Dizia “me acode” no lugar de “me ajuda”, eu “aprumava” ao invés de acordar e dizia “curuis” no lugar de “cruz credo!”, que por si só já é uma expressão bem mineira.

Eu mal tinha nome, era chamada de “Bruaca”. Ou “Bruaquinha”, quando eu fazia algo fofo como colher todas as flores que minha avó passava horas cultivando para presentear ela mesma.

Ouvi muitas vezes que não tinha “brio”, que é algo como não ter a tal vergonha na cara ou receio de aprontar. Quando caía, diziam que eu apenas “tropiquei” e pra ir embora da casa da vizinha chata (mas que tinha uma filha legal com quem eu brincava) minha mãe dizia que “tá de com jeito de chuva”. Isso poderia ser normal, se não morássemos em Imperatriz, onde o sol tá sempre “pelando”.

Boa parte da minha vaidade ficou no Maranhão, com todas as maquiagens e sapatos da minha avó que eu usava sem o consentimento dela. Em um belo dia, estava disposta a aprontar uma com minha mãe e bolei o seguinte plano:

Me maquiar bastante, usar um salto desses que podem causar problema no tornozelo e quando minha mãe disser “você não tem brio na cara não, sua bruaca? ”, vou dizer que tenho, afinal, tem vários brilhos na obra de arte moderna que enfeitava meu rosto.
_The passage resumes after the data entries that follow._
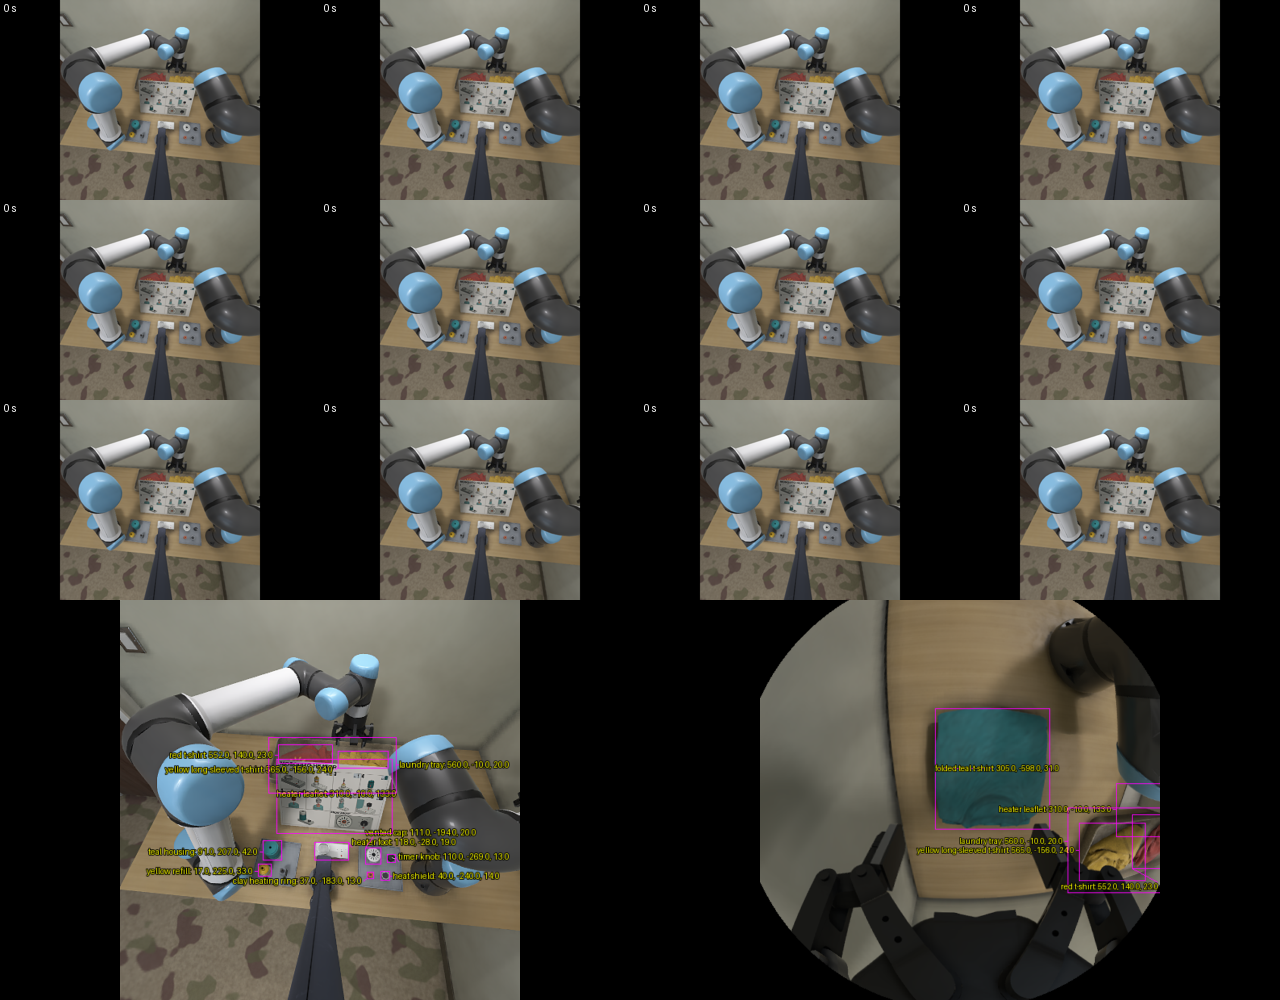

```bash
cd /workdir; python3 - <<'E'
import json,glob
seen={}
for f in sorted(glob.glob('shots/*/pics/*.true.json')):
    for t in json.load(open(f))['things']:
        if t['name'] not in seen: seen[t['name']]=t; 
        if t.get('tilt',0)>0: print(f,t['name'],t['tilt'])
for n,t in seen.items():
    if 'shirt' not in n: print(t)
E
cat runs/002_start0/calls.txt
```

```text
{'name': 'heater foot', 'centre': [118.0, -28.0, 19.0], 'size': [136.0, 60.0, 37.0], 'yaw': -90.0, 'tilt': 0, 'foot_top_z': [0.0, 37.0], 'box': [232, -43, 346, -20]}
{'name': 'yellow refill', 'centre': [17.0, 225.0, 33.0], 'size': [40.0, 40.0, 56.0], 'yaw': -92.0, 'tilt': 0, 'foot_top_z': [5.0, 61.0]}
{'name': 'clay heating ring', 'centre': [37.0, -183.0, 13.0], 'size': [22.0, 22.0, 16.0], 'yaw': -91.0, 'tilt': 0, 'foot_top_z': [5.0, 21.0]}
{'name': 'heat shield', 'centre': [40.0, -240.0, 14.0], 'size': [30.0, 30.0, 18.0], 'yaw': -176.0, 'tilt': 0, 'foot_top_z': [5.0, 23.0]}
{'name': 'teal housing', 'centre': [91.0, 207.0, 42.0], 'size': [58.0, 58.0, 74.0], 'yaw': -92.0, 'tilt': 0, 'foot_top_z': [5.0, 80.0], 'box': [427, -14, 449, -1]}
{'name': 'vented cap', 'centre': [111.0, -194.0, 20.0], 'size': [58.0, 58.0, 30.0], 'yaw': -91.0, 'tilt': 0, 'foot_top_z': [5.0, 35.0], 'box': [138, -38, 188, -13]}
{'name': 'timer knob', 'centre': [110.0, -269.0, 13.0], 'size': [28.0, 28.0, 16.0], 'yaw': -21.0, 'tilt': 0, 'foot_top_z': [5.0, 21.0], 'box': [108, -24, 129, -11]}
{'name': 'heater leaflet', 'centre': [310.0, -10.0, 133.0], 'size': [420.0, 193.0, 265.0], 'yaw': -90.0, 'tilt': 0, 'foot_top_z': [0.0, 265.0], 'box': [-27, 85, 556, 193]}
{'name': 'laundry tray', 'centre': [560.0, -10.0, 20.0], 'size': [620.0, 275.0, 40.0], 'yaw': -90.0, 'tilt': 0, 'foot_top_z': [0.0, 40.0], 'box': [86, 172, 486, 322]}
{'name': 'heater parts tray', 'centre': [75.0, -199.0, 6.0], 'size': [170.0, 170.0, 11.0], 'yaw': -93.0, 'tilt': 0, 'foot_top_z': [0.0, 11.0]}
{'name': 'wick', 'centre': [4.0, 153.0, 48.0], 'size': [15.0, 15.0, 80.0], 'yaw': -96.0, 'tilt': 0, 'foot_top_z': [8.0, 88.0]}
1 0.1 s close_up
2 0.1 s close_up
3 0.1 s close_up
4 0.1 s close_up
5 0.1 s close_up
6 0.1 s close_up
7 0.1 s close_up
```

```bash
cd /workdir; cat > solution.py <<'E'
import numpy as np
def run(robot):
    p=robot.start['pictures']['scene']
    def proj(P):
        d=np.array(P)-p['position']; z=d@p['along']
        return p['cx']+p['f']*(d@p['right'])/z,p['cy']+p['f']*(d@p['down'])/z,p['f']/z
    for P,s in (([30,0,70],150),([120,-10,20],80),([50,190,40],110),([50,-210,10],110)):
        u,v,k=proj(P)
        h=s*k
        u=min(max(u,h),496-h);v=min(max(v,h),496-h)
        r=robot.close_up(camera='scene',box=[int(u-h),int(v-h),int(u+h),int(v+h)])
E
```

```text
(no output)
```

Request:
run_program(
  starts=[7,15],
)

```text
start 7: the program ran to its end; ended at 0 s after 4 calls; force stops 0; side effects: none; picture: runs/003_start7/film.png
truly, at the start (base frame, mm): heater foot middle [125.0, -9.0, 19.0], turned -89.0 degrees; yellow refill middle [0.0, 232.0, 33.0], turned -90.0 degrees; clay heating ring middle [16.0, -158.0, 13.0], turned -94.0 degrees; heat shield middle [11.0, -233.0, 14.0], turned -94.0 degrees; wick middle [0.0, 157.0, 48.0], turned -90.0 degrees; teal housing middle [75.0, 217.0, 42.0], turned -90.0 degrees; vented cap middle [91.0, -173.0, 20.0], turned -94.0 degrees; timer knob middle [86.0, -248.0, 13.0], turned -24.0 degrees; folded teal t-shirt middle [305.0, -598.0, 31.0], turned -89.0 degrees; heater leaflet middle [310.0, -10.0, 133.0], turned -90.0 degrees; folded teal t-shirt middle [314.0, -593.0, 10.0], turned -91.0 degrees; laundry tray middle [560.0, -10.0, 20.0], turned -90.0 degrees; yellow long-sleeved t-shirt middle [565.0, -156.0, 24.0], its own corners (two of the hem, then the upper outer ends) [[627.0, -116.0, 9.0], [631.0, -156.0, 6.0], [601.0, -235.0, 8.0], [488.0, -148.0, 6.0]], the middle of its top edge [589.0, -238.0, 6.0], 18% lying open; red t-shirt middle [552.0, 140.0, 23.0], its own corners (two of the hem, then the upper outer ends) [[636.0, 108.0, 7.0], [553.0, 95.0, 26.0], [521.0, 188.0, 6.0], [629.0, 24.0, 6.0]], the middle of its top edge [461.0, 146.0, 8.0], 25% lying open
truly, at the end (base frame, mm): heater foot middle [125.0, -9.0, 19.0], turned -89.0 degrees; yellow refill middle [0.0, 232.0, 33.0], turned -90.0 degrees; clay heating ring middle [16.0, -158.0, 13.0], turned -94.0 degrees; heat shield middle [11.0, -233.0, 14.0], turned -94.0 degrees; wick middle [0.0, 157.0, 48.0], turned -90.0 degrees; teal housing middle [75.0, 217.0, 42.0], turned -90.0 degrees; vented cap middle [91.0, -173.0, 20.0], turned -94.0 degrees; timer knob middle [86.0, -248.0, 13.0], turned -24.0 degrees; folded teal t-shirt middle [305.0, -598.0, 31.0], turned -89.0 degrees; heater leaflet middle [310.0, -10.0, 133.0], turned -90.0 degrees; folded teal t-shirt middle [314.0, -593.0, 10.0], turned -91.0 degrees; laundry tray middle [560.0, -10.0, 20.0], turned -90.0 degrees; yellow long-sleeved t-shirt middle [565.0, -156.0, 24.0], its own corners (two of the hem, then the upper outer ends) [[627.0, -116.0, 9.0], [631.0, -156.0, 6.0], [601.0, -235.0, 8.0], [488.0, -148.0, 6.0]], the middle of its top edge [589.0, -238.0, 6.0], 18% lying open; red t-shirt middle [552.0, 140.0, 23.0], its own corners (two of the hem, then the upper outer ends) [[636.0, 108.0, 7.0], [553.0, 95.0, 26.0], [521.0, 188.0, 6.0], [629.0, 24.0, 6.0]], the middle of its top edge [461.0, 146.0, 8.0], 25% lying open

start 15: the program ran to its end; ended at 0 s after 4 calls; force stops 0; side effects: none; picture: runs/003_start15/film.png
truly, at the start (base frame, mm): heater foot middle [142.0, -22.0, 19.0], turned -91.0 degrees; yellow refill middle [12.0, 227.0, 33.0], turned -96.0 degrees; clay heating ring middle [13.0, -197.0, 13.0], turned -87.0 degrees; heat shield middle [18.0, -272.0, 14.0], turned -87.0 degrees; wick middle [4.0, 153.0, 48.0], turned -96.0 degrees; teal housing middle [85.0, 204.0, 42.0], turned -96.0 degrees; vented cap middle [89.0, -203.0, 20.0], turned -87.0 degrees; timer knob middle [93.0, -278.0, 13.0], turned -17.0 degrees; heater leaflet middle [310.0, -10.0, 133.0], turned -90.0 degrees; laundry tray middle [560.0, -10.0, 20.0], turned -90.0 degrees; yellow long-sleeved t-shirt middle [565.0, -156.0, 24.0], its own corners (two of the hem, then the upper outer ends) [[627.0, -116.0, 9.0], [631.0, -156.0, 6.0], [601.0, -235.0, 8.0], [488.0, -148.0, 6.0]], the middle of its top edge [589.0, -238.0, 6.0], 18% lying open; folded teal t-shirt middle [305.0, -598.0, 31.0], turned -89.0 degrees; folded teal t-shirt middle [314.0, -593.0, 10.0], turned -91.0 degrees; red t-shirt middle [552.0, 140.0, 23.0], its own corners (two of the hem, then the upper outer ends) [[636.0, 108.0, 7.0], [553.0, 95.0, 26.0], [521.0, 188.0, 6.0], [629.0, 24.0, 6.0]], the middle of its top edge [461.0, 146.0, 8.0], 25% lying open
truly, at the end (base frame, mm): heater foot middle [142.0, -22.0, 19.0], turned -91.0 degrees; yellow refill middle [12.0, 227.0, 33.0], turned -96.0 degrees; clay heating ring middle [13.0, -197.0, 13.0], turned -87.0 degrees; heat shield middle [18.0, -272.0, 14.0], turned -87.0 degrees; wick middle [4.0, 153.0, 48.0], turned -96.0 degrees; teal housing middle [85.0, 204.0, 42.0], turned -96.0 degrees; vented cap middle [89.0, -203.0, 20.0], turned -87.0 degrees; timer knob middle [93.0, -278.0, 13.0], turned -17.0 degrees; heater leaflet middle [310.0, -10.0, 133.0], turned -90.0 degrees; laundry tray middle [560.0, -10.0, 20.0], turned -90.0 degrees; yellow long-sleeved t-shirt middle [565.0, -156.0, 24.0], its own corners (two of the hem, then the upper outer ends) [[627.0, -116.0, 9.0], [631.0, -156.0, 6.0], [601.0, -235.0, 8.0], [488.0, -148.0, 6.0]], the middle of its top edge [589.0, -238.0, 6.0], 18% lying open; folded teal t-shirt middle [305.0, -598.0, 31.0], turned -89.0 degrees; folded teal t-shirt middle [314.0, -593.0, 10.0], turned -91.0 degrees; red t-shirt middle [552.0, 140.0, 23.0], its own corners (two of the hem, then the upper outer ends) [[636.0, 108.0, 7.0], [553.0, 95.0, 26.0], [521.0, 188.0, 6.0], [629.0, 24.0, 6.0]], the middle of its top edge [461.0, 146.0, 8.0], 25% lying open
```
Preparei tudo. Me escondi. Aguardei o melhor momento. Quando ela chegou em casa, lá estava eu sorrindo, toda pintada, me achando linda e uns cinco centímetros mais alta. Meu plano deu certo. Ela perguntou justamente o que eu queria.

“Você não tem brio na cara não, sua bruaca?”

Respondi exatamente como ensaiei por horas no espelho que mal alcançava, mas meu plano tinha um problema: achei que estava tão maravilhosa que minha mãe não teria coragem de brigar comigo. Mas ela teve, embora eu repetisse “mas você sempre quis que eu tivesse brio na cara!” com toda cara de piedade que conseguia fazer. Além da bronca, tive que tirar a maquiagem como quem tem que tirar algo importante do coração, como quem ganha um autógrafo do ídolo no braço e tem que tomar banho em seguida.

Depois de tudo, só ficou uma dúvida: eu tenho ou não que ter brio na cara, mãe?